For this reason, to achieve high performance levels during exercises that rely on the glycolytic pathway (whether endurance or strength exercises), it is advisable to start exercise with glycogen stores significantly full and to continuously supply carbohydrates during exertion.
Conclusions
A low-carb diet is a type of diet where carbohydrate intake is reduced to less than 130g per day. Short-term studies have shown that such diets decrease fasting blood glucose levels and plasma glucose after 24 hours. However, no significant differences have been observed compared to high-carb diets in the long term. Additionally, these diets involve a high intake of fats, which can lead to defects in insulin signaling, insulin resistance, and decreased glucose transport. Thus, we conclude that a low-carb diet may not be the most suitable for athletic performance.
References
- [1] Bilsborough SA, Crowe TC. Low-carbohydrate diets: what are the potential short- and long-term health implications? Asia Pac J Clin Nutr 2003; 12: 396–404.

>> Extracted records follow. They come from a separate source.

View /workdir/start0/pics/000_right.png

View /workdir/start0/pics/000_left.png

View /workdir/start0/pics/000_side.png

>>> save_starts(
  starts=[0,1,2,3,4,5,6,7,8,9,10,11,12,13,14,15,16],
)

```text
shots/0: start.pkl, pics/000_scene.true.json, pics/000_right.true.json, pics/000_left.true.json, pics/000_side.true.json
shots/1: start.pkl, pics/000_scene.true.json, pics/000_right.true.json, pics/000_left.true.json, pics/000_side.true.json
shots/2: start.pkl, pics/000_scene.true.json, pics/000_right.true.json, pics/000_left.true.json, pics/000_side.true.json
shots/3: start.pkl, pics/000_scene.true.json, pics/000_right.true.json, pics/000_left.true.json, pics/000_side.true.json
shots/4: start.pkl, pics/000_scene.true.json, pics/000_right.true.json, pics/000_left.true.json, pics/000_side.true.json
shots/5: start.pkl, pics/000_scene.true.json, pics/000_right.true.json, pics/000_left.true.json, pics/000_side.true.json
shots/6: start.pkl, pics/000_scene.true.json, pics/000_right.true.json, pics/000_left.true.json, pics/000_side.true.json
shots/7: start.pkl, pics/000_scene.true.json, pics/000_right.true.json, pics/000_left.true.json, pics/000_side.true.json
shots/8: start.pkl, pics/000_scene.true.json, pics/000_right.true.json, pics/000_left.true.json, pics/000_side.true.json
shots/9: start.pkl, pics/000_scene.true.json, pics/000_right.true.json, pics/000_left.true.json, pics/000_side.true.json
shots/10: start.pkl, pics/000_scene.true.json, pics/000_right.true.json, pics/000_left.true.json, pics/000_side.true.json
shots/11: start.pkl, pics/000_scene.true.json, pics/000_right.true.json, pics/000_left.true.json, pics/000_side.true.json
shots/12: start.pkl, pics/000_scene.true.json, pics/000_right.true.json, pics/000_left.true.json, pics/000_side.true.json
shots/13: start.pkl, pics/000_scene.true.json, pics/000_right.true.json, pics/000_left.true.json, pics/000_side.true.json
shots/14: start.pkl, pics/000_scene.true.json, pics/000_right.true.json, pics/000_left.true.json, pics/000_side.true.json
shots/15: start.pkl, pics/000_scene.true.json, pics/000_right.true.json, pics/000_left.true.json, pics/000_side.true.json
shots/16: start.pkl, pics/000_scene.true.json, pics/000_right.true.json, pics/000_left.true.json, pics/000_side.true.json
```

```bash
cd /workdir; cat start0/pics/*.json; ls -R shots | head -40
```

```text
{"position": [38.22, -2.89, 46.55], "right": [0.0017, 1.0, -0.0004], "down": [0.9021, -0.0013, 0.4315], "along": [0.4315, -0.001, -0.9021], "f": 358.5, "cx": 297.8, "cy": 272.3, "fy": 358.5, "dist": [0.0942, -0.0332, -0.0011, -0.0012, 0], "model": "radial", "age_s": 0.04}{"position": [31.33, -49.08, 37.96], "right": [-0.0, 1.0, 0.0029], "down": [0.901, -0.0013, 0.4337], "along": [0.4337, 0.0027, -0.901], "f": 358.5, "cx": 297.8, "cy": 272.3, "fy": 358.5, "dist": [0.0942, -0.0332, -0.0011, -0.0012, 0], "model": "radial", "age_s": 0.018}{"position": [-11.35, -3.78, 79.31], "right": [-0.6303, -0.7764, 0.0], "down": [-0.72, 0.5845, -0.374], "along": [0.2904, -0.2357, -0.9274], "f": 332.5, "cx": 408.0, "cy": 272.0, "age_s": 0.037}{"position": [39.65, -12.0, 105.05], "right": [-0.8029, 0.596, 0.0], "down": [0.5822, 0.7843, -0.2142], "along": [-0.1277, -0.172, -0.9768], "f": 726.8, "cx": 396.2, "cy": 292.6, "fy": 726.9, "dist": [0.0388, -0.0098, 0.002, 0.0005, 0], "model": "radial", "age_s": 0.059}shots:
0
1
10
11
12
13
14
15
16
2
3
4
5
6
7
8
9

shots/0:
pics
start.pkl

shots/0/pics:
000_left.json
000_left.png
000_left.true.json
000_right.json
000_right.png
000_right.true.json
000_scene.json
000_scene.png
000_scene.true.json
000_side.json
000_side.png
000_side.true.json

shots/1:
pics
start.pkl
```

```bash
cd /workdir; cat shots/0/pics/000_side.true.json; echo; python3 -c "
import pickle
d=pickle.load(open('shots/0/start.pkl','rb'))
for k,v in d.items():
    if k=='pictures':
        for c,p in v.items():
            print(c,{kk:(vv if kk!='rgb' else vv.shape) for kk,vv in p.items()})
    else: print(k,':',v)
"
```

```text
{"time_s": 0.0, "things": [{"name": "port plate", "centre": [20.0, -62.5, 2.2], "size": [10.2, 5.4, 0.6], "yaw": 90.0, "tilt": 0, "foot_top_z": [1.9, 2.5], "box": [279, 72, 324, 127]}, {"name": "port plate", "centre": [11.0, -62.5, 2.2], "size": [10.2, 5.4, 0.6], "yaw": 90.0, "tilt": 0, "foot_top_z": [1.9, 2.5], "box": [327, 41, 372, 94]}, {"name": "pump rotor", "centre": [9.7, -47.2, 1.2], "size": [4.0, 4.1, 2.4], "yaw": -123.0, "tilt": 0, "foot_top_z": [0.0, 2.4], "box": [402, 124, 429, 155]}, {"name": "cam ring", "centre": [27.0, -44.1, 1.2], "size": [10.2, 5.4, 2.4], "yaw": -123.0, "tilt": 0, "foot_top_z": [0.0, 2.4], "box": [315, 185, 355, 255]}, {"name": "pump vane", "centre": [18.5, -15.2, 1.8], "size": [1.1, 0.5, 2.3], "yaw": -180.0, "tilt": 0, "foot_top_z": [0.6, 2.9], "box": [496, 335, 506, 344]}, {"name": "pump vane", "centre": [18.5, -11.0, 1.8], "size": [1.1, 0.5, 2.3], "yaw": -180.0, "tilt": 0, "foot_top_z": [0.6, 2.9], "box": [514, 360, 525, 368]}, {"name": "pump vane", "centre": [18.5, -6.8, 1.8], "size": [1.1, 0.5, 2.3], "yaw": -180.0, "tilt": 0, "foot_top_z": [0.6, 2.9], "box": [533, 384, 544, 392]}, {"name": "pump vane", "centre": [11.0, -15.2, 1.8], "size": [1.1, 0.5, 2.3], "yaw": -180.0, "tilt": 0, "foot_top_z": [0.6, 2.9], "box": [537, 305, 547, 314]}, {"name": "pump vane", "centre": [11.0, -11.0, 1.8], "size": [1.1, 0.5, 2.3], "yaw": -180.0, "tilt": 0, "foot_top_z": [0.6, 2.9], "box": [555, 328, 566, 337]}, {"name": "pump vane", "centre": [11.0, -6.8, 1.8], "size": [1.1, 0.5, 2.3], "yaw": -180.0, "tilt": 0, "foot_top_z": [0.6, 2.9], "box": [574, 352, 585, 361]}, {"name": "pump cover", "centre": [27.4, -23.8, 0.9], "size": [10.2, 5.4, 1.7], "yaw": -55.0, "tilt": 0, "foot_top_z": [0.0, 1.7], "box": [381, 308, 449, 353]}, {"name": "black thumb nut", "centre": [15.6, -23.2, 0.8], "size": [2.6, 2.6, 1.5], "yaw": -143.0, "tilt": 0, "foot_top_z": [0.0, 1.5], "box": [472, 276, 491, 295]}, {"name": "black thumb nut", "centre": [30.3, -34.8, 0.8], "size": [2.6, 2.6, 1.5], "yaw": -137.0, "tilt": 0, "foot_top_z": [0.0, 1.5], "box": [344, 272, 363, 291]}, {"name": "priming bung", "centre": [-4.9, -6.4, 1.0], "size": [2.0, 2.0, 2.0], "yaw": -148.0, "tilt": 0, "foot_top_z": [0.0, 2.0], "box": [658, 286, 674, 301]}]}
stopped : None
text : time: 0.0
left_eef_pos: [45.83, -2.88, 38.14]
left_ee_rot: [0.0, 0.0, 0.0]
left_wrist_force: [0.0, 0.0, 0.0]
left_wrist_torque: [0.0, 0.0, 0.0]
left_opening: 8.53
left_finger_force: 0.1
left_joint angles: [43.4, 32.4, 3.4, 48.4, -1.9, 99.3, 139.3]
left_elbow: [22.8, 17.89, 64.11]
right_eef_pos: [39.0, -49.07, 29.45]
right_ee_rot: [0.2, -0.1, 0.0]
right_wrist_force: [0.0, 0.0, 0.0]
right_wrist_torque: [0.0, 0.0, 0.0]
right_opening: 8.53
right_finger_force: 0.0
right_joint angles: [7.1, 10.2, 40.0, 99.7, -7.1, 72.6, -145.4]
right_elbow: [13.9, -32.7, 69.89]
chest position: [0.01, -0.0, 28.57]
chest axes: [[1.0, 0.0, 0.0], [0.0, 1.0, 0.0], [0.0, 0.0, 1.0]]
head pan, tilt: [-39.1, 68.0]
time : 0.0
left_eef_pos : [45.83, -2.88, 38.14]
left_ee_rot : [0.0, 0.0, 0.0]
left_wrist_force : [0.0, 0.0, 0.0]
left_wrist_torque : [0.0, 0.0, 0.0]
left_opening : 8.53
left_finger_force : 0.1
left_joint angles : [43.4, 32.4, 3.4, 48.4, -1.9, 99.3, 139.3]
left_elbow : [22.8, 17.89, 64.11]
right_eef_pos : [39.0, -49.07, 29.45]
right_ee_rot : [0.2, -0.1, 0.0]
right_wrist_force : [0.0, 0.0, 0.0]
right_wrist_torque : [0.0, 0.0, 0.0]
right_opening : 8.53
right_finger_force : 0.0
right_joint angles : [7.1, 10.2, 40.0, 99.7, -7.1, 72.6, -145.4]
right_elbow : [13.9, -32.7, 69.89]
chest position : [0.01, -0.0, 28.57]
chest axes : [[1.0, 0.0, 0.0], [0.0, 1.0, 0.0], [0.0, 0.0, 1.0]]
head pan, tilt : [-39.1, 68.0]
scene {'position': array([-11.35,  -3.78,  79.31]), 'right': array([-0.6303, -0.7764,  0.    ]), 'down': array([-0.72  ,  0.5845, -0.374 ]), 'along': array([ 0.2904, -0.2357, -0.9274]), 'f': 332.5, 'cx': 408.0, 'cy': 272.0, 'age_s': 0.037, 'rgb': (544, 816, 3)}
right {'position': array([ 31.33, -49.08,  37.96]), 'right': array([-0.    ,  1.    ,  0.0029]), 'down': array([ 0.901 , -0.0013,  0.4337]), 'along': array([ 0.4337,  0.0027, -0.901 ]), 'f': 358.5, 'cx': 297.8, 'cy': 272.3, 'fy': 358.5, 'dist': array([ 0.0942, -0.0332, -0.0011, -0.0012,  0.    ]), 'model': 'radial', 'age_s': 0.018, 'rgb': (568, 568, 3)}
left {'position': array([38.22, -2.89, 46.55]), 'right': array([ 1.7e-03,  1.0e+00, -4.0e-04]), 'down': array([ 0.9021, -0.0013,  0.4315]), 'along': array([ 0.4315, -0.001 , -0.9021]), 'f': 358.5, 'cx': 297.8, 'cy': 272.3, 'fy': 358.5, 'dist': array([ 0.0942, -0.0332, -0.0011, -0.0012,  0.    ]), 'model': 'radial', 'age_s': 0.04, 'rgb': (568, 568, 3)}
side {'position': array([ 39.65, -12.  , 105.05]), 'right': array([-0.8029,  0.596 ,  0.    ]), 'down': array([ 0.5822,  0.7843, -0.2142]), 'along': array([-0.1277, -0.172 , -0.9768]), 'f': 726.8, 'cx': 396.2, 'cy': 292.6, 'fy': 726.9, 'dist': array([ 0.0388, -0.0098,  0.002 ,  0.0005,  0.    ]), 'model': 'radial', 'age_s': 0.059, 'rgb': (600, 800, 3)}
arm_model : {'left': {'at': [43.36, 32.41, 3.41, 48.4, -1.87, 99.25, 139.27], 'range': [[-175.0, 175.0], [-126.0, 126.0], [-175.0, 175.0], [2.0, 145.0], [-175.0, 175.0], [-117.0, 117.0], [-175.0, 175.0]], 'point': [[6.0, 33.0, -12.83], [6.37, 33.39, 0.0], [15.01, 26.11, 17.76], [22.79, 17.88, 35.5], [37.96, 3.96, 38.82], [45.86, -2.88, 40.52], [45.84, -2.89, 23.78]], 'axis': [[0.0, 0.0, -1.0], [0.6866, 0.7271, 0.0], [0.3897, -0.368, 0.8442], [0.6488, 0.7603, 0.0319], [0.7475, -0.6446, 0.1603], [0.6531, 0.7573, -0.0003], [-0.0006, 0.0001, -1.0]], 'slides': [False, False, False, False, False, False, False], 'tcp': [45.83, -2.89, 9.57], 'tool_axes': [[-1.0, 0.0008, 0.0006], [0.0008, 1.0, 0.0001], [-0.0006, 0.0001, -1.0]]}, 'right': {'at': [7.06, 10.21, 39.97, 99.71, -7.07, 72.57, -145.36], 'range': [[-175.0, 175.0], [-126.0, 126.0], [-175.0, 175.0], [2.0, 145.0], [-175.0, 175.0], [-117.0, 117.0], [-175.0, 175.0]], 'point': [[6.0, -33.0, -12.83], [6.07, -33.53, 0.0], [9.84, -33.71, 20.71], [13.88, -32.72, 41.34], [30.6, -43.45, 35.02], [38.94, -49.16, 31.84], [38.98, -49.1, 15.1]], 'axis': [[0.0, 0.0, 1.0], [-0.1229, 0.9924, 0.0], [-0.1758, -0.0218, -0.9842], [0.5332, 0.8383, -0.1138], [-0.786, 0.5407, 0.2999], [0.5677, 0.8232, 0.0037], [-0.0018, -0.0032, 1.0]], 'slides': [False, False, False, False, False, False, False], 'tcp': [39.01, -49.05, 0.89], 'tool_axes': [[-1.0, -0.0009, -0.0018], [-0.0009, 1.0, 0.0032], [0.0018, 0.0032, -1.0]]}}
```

- [2] Adam-Perrot A, Clifton P, Brouns F. Low-carbohydrate diets: nutritional and physiological aspects. Obes Rev. 2006 Feb;7(1):49-58.
- [3] Boden G, Sargrad K, Homko C, Mozzoli M, Stein TP. Effect of a low-carbohydrate diet on appetite, blood glucose levels, and insulin resistance in obese patients with type 2 diabetes. Ann Intern Med. 2005 Mar 15;142(6):403-11.
- [4] MS Wolever T, Mehling C. Long-term effect of varying the source or amount of dietary carbohydrate on postprandial plasma glucose, insulin, triacylglycerol, and free fatty acid concentrations in subjects with impaired glucose tolerance. The American Journal of Clinical Nutrition. 2003 Mar;77(3):612-621.
- [5] Thomas DT, Erdman KA, Burke LM. Position of the Academy of Nutrition and Dietetics, Dietitians of Canada, and the American College of Sports Medicine: Nutrition and Athletic Performance. J Acad Nutr Diet. 2016 Mar;116(3):501-528.
- [6] Noakes TD. Physiological models to understand exercise fatigue and the adaptations that predict or enhance athletic performance. Scand J Med Sci Sports. 2000 Jun;10(3):123-45.
- [7] Wroble KA, Trott MN, Schweitzer GG, Rahman RS, Kelly PV, Weiss EP. Low-carbohydrate, ketogenic diet impairs anaerobic exercise performance in exercise-trained women and men: a randomized-sequence crossover trial. J Sports Med Phys Fitness. 2019 Apr;59(4):600-607.